Le succès initial de la Chine pour contenir le COVID a commencé à s’effondrer cette année avec la propagation de la variante omicron plus infectieuse. Le gouvernement prévoyait une croissance modeste de 5,5% pour 2022 en mars, plusieurs semaines avant qu’une forte augmentation des infections ne pousse Shanghai à l’isolement et n’interrompe brutalement l’économie. Une série d’épidémies ultérieures plus petites a continué de tester les limites de la stratégie de tolérance zéro de la Chine, mettant l’objectif de croissance économique du gouvernement hors de portée.
Lundi, Nomura, une maison de courtage japonaise, a abaissé ses prévisions de croissance économique au quatrième trimestre à 2,4 % contre une estimation antérieure de 2,8 %, citant « une route lente, douloureuse et cahoteuse vers la réouverture ». Il a également abaissé sa prévision du produit intérieur brut pour 2023 à une augmentation de 4% par rapport à une estimation précédente de 4,3%.
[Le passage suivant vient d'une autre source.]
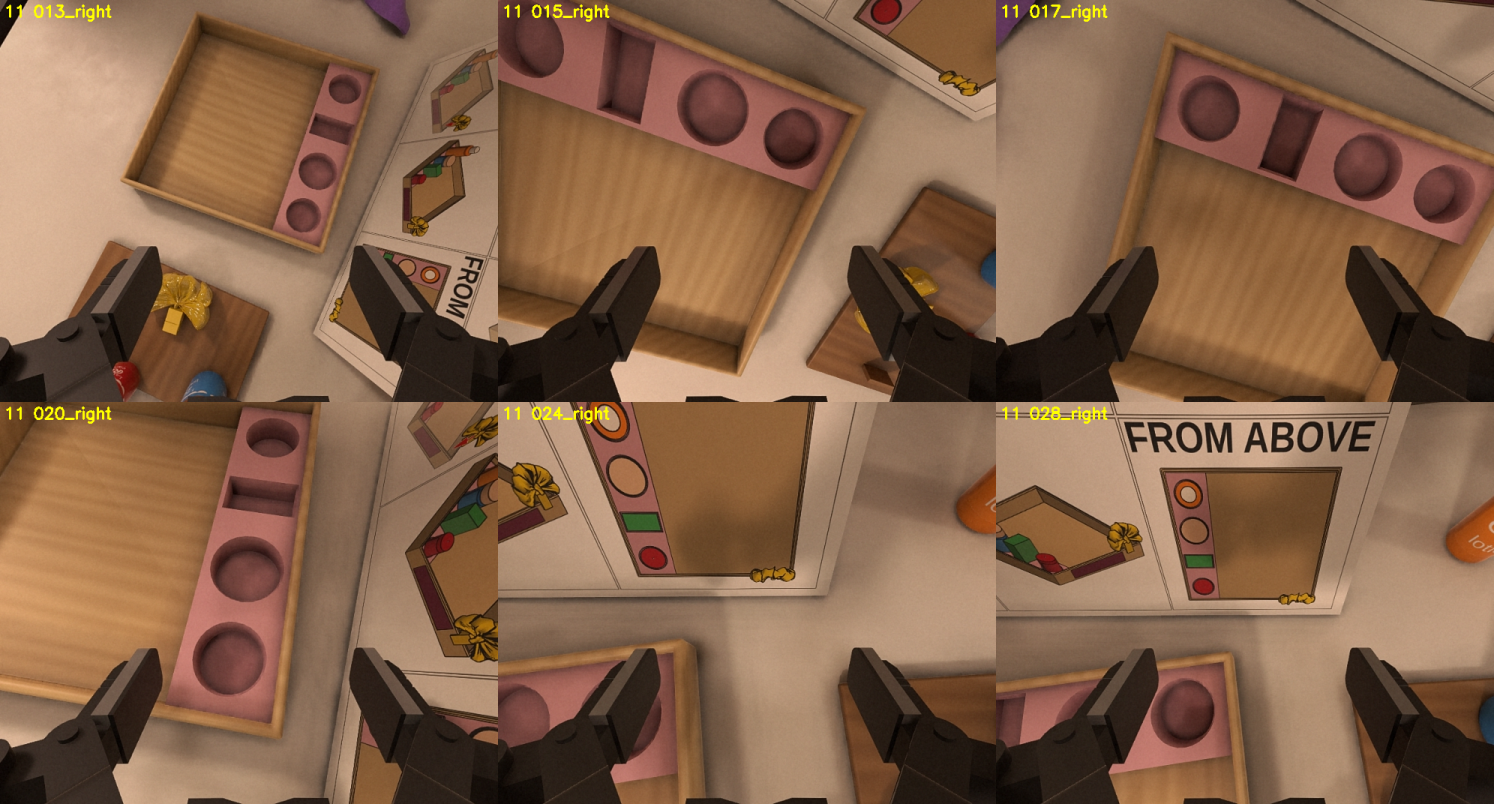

Un ralentissement de l’économie est déjà perceptible pour Emma Wang, 39 ans, qui possède un magasin vendant des sacs à main et des valises dans un centre commercial de Langzhong, une ville de la province du Sichuan où il y a une poignée d’infections.
Lorsqu’elle a ouvert son magasin il y a deux ans, les affaires étaient stables et rentables. Mais plus récemment, les gens ont commencé à éviter les centres commerciaux même si la ville n’est pas fermée. Elle envisage de déplacer son entreprise en ligne pour vendre son inventaire.
« Pendant la pandémie, il n’y a pas de clients », a déclaré Wang. « C’est difficile de vendre ne serait-ce qu’un seul sac. »
Les problèmes de la mère de deux enfants sont aggravés par le fait que son mari, qui travaille pour un fabricant de produits alimentaires dont l’activité a également été perturbée, n’a pas été payé par son employeur depuis quelques mois.
«Nous avons une hypothèque et des prêts sur carte de crédit», a-t-elle déclaré. « La situation ne s’améliore pas et cela me bouleverse vraiment. »
Cet article est initialement paru dans Le New York Times.